Les principes de l’analyse des effets coordonnés sont développés dans les lignes directrices de la Commission (tant celles consacrées aux fusions horizontales que celles consacrées au fusions non horizontales). Les lignes directrices de l’Autorité de la concurrence relatives au contrôle des concentrations de juillet 2020 y consacrent également de longs développements (paragraphes 737 à 766).
En pratique, de nombreux facteurs sont pris en compte pour déterminer si des effets coordonnés sont susceptibles de résulter d’une concentration.
La condition de compréhension est d’autant plus facilement remplie que la structure du marché est simple et stable. Si les entreprises sont peu nombreuses sur le marché, qu’elles sont relativement similaires en taille et en activité (produits similaires) et le demeurent (faible innovation), elles seront plus susceptibles de partager une perception commune de la manière dont doit fonctionner la coordination. Dans ce contexte, si l’opération augmente la symétrie entre les acteurs, par exemple si un des opérateurs acquiert un « franc-tireur », les effets coordonnés seront facilités. Tous les éléments qui favorisent les échanges d’information entre concurrents, telles que des données de marché largement partagées, ou qui favorisent des réactions communes, telles que des règles de tarification communes, concourent également à ce résultat.
La condition de détection suppose une transparence du marché qui permet aux entreprises détecter les éventuelles déviations de l’équilibre collusif.
La condition de dissuasion suppose que ces déviations puissent être punies de manière suffisamment sévère pour être découragées a priori. Ainsi, si la collusion tacite consiste à diminuer les quantités pour soutenir artificiellement les prix, la déviation consiste pour un concurrent à produire plus pour s’écarter de l’équilibre oligopolistique. Une punition dissuasive suppose que les concurrents disposent d’importantes capacités de production, permettant de réagir rapidement et avec ampleur à cette déviation, faisant s’effondrer les prix pour tous les opérateurs.
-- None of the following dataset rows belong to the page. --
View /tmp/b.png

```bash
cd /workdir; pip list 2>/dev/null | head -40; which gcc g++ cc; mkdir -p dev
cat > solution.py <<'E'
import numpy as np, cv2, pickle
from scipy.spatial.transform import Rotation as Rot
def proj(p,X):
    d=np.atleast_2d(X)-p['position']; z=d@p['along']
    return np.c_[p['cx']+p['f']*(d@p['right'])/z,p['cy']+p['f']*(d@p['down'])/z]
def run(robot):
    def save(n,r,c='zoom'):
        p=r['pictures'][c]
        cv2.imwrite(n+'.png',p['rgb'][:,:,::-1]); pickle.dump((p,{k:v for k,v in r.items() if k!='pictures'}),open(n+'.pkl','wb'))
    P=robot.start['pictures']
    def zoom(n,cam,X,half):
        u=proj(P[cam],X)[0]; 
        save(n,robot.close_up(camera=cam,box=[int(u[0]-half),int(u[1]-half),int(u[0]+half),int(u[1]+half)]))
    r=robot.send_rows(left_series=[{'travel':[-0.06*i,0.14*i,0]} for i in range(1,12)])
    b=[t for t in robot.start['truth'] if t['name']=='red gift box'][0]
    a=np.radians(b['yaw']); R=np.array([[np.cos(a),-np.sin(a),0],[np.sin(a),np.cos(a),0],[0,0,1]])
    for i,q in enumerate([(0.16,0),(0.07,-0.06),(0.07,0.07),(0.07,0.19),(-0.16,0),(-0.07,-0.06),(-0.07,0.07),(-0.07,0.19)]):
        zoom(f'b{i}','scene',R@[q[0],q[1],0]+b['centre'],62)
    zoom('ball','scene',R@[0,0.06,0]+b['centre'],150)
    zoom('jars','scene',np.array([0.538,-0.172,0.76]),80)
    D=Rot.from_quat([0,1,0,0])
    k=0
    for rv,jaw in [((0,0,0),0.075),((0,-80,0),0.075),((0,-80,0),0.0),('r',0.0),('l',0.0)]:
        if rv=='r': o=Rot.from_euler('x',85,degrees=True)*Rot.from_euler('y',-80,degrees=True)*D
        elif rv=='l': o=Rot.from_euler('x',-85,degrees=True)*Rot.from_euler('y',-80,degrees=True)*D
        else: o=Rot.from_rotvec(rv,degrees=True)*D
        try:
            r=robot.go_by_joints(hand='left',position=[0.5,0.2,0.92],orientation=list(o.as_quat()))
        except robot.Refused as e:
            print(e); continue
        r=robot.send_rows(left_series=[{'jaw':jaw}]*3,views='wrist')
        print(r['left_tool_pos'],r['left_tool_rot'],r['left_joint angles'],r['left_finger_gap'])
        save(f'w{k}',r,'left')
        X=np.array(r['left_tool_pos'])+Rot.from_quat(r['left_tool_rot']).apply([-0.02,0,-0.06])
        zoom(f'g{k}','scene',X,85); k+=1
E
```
La punition sera facilitée si les contrats sont courts, sans quoi les concurrents ne peuvent réagir rapidement à la déviation, et si les entreprises sont présentes sur plusieurs marchés, une déviation sur l’un d’entre eux pouvant être punie sur les autres.
La condition de non-contestation suppose que l’équilibre collusif ne soit pas mis en péril par les concurrents, notamment les nouveaux entrants potentiels, par le biais d’importations ou par le contre-pouvoir de la demande.
Les risques d’effets coordonnés ont été particulièrement mis en valeur dans deux décisions récentes de l’Autorité de la concurrence.
Dans la décision n° 19-DCC-157, l’Autorité a analysé les risques d’effets coordonnés entre France Télévision, TF1 et M6 liés à la création d’une entreprise commune, la plate-forme de vidéo Salto. Certains des engagements acceptés par l’Autorité dans ce dossier visaient à remédier à de tels risques, en particulier des engagements sur la gouvernance de Salto destinés à éviter toute coordination des comportements des trois sociétés mère sur le marché de l’édition et de la commercialisation de chaînes de télévision gratuite en limitant, par exemple, les possibilités de circulation de l’information entre elles.
Dans la décision n° 20-DCC-116, l’Autorité a interdit la prise de contrôle conjoint d’un hypermarché Géant Casino situé dans la banlieue de Troyes par la société Soditroy et l’Association des Centres Distributeurs E. Leclerc. L’Autorité a notamment estimé qu’à l’issue de l’opération la nouvelle entité aurait facilement été en mesure de coordonner tacitement son comportement sur la zone troyenne avec celui de l’enseigne Carrefour. En effet, le marché de la distribution au détail est transparent, et l’opération aurait abouti à un duopole équilibré rendant plausible la dissuasion. Les fortes barrières à l’entrée dans le secteur rendaient impossible la contestation de l’équilibre de duopole.